Yangon hotel blast: Myanmar Police detain one suspect
Zee Media Bureau
Yangon: The Myanmar police have detained one suspect in connection with a blast at a luxury Yangon hotel that wounded an American woman.
The Myanmar authorities early Tuesday held Saw Myint Lwin, 26, in the southeastern state of Mon after matching his photograph with images captured on the Traders Hotel closed circuit television camera.
"A case was opened against him with two charges of breaking the explosives act and causing serious harm to others," a police official said.
On Tuesday, the Myanmar police had said that a makeshift bomb caused a blast at the Yangon hotel.
Officials voiced fears that the incidents could be aimed at derailing democratic reforms as the country prepares to host a major regional sporting event in December and chair the Association of Southeast Asian Nations (ASEAN) next year.
The American woman was taken to hospital with wounds to her thigh and her hand after the blast ripped through a guest room where she was staying at the Traders Hotel in central Yangon late on Monday, police said.
"It was a time bomb. It was attached to a clock," said a police official who visited the scene.
Opposition leader Aung San Suu Kyi urged people to remain calm.
"These acts are intentionally instigated against the people. So we should not fall into their trap," she told reporters in Naypyidaw.
The US embassy in Yangon said it was providing consular assistance to the wounded woman but declined to give any further information. Police said her condition was improving.
Military officials and soldiers with sniffer dogs were seen at the Traders Hotel following the blast while shattered glass covered the road outside.
The hotel, part of the Shangri-La group, is located in the heart of Myanmar`s commercial hub.
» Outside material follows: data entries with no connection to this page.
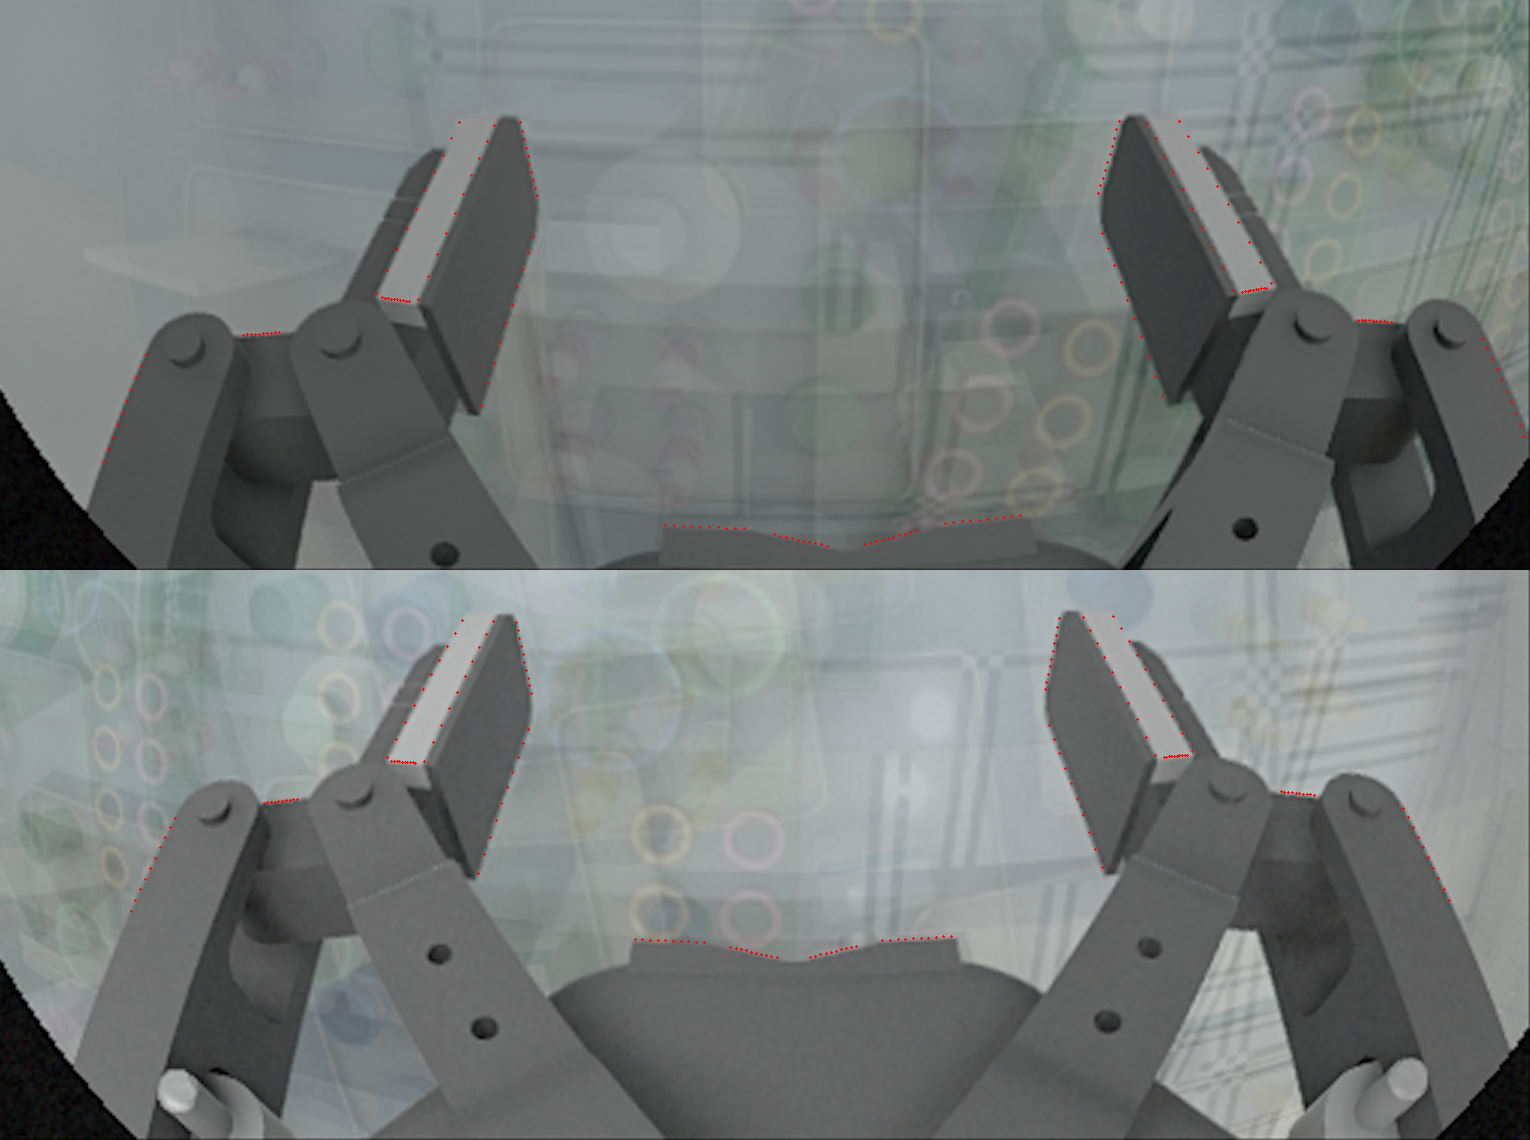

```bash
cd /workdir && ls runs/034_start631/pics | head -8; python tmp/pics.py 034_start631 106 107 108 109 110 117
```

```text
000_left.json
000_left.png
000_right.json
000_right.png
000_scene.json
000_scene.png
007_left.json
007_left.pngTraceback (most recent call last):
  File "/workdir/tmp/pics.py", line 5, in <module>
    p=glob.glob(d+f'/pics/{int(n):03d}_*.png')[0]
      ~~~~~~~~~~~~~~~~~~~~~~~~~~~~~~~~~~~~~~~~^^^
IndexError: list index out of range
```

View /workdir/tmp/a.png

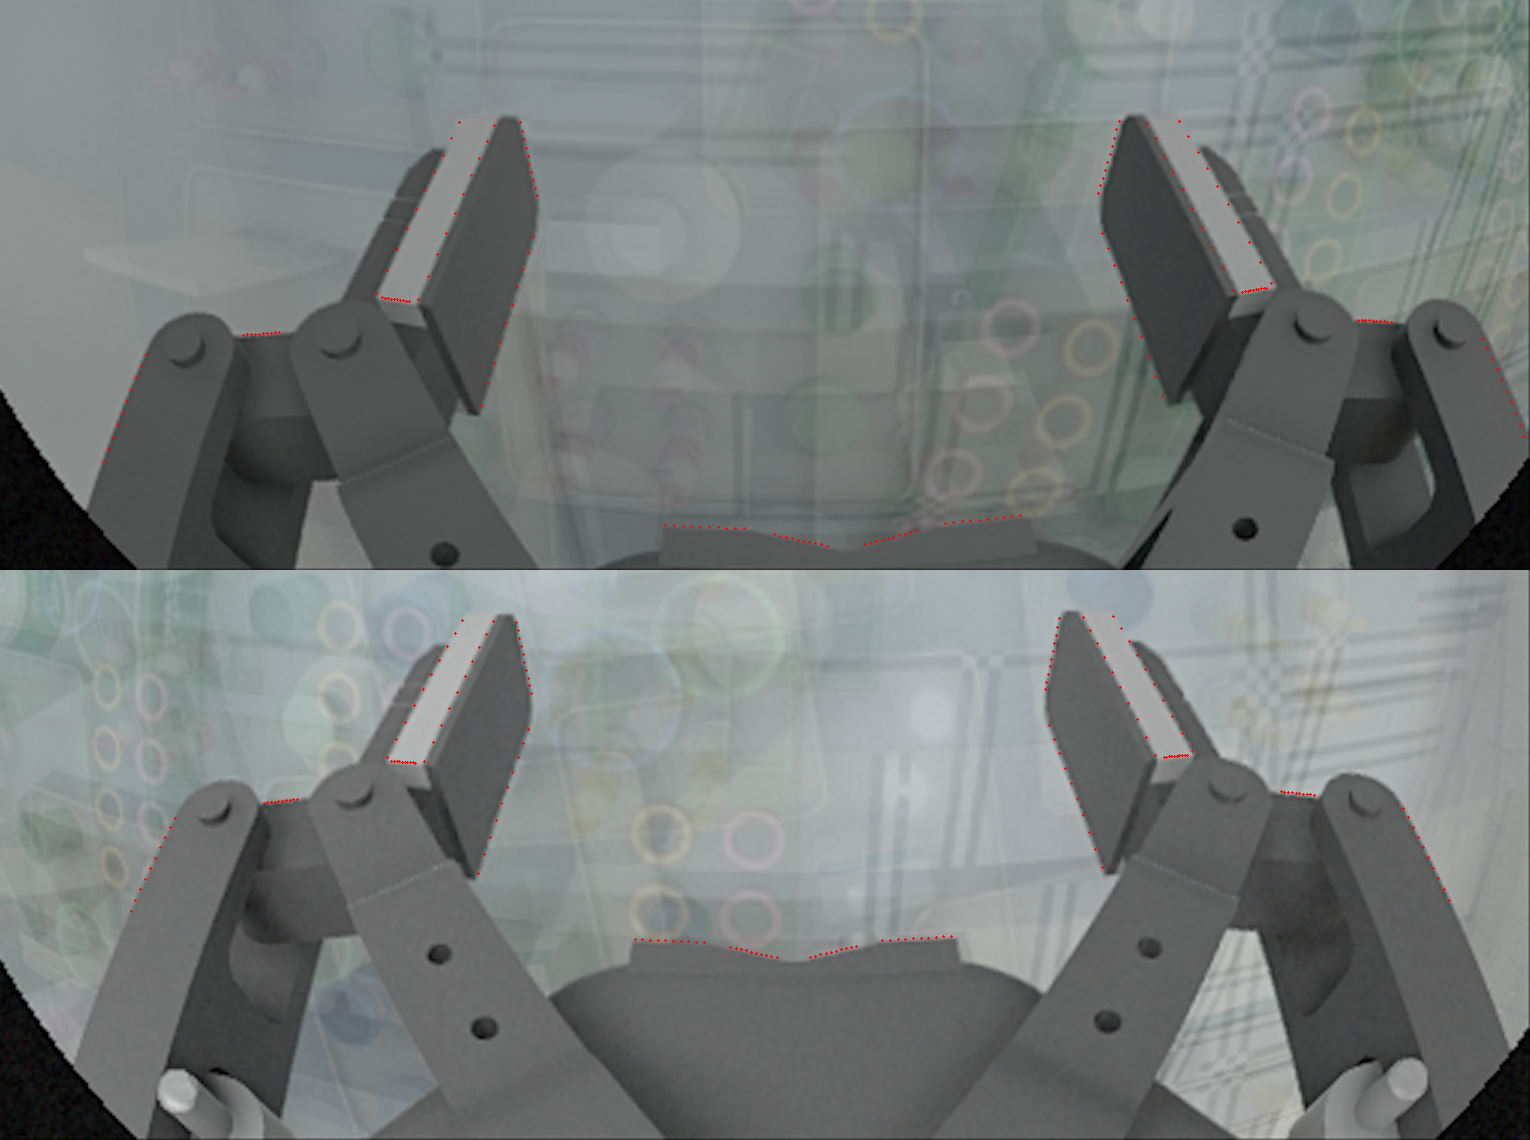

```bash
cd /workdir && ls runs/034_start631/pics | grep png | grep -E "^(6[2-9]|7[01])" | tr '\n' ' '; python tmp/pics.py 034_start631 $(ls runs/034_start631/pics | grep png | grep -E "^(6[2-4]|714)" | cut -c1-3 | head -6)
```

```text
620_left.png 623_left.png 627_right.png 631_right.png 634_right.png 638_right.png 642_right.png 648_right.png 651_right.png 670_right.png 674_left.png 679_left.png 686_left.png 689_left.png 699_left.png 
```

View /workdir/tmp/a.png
It is popular with foreign tourists and visiting business people.
Police said two other suspects had been detained for questioning in connection with a string of mysterious explosions.
A man and a woman were killed and another person injured in an explosion on Friday at a guesthouse in the town of Taunggu, about 65 kilometres (40 miles) from the capital Naypyidaw, police said.
Two other devices exploded in Yangon on Sunday -- one at a bus stop and another under a truck, which wounded two teenagers.
Two more makeshift devices were found in the cities of Yangon and Mandalay on Monday while two blasts were reported early Tuesday at a restaurant and near a pagoda in the northwestern region of Sagaing.
Bomb blasts were relatively common under the former junta, which usually blamed the explosions on armed exile groups or ethnic rebels.
In the last major attack, three bombs rocked a park in Yangon in April 2010 as thousands of revellers celebrated an annual water festival, leaving 10 people dead and dozens wounded.
But such explosions had been rarer under a new quasi-civilian government which took power in 2011 promising political reforms and efforts to end long-running ethnic insurgencies.
The recent bombs were small, essentially "low-tech" devices and so not intended to cause large-scale casualties, said Anthony Davis, security analyst with consulting firm IHS-Jane`s.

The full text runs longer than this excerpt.